As they were out of temper already from annoyance, they would very probably have come to blows, if the others had not interfered. Monsieur Pinipesse went off furious, and soon another altercation arose between the ex-major, Monsieur Poulin, and Monsieur Dupuis, the insurance agent, on the subject of the tax collector’s salary, and the profits which he might make. Insulting remarks were freely passing between them, when a torrent of formidable cries were heard, and the body of sailors, who were tired of waiting so long outside a closed house, came into the square. They were walking arm-inarm, two and two, and formed a long procession, and were shouting furiously. The landsmen went and hid themselves under a gateway, and the yelling crew disappeared in the direction of the abbey. For a long time they still heard the noise, which diminished like a storm in the distance, and then silence was restored, and Monsieur Poulin and Monsieur Dupuis, who were enraged with each other, went in different directions, without wishing each other good-bye.
The other four set off again, and instinctively went in the direction of Madame Tellier’s establishment, which was still closed, silent, impenetrable. A quiet, but obstinate, drunken man was knocking at the door of the café, and then stopped and called Frederic, the waiter, in a low voice, but finding that he got no answer, he sat down on the doorstep, and waited the course of events.

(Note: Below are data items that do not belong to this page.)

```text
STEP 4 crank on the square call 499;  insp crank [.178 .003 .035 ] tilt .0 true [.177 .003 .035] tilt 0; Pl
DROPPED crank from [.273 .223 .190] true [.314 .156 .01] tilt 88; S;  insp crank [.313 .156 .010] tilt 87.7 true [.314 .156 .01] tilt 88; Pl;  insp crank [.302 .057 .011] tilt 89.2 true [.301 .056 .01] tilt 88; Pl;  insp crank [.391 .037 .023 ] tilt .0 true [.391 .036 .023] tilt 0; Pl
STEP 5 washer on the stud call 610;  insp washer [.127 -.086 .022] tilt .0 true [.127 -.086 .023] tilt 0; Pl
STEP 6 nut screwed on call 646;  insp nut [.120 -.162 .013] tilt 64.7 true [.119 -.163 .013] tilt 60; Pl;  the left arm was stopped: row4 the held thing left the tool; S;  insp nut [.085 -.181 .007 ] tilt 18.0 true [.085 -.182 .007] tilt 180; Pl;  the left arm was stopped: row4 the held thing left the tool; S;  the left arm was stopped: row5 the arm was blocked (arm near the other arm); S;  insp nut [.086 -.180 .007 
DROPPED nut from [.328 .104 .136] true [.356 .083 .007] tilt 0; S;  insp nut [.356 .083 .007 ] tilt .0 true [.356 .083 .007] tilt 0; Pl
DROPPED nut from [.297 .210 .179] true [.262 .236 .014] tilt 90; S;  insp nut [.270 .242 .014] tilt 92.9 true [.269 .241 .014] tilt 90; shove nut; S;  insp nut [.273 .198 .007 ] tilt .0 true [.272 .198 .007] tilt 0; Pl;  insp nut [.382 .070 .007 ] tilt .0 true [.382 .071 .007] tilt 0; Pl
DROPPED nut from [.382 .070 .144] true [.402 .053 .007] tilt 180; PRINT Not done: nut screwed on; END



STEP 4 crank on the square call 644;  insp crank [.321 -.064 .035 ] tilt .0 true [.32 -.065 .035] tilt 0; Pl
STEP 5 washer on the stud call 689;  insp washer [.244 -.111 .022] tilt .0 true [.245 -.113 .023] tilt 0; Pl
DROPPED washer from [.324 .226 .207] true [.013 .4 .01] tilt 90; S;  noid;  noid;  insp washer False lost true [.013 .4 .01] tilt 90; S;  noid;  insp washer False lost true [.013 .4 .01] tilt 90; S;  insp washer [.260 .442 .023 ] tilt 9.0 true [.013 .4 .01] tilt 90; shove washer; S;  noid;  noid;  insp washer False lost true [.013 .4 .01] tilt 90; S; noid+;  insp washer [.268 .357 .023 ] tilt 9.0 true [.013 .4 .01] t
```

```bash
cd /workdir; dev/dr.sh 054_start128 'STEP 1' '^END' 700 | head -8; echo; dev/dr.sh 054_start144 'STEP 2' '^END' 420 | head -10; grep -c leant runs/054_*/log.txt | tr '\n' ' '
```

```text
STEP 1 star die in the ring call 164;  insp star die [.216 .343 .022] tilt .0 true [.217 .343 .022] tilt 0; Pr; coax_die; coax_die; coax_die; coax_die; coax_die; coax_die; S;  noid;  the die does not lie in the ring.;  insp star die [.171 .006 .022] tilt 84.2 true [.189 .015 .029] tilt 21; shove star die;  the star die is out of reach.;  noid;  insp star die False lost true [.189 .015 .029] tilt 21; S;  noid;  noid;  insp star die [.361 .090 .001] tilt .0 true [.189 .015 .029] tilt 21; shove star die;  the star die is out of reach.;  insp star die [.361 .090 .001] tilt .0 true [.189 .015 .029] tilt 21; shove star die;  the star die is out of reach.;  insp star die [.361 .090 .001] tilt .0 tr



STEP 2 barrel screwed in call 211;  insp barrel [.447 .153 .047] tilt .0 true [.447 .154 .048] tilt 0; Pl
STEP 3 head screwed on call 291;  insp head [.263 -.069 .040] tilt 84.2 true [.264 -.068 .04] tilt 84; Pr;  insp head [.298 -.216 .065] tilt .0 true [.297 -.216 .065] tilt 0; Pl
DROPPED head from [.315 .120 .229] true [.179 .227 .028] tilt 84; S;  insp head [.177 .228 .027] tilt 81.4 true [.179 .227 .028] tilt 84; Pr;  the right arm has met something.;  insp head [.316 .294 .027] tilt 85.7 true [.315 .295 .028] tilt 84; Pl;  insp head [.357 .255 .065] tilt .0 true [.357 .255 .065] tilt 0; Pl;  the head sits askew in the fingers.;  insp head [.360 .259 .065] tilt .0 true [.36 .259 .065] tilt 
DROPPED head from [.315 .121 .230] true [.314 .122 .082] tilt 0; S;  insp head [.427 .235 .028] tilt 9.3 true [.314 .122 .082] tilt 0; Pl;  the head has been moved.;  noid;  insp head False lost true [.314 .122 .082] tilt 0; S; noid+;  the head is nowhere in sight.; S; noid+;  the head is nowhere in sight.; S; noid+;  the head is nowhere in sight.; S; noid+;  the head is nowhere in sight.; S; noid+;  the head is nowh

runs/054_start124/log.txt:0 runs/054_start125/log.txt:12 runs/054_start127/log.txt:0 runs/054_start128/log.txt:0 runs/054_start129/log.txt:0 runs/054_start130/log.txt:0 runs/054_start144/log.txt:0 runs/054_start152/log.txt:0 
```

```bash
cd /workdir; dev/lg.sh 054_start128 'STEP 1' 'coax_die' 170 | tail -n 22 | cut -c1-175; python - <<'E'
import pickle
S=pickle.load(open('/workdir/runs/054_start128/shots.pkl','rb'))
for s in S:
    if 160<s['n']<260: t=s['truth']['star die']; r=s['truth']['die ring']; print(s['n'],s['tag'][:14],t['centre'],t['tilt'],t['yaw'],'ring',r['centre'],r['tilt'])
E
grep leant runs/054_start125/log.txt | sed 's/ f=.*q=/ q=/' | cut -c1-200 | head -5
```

The others were just going to retire, when the noisy band of sailors reappeared at the end of the street. The French sailors were shouting the Marseillaise, and the Englishmen, Rule Britannia. There was a general lurching against the wall, and then the drunken brutes went on their way towards the quay, where a fight broke out between the two nations, in the course of which an Englishman had his arm broken, and a Frenchman his nose split.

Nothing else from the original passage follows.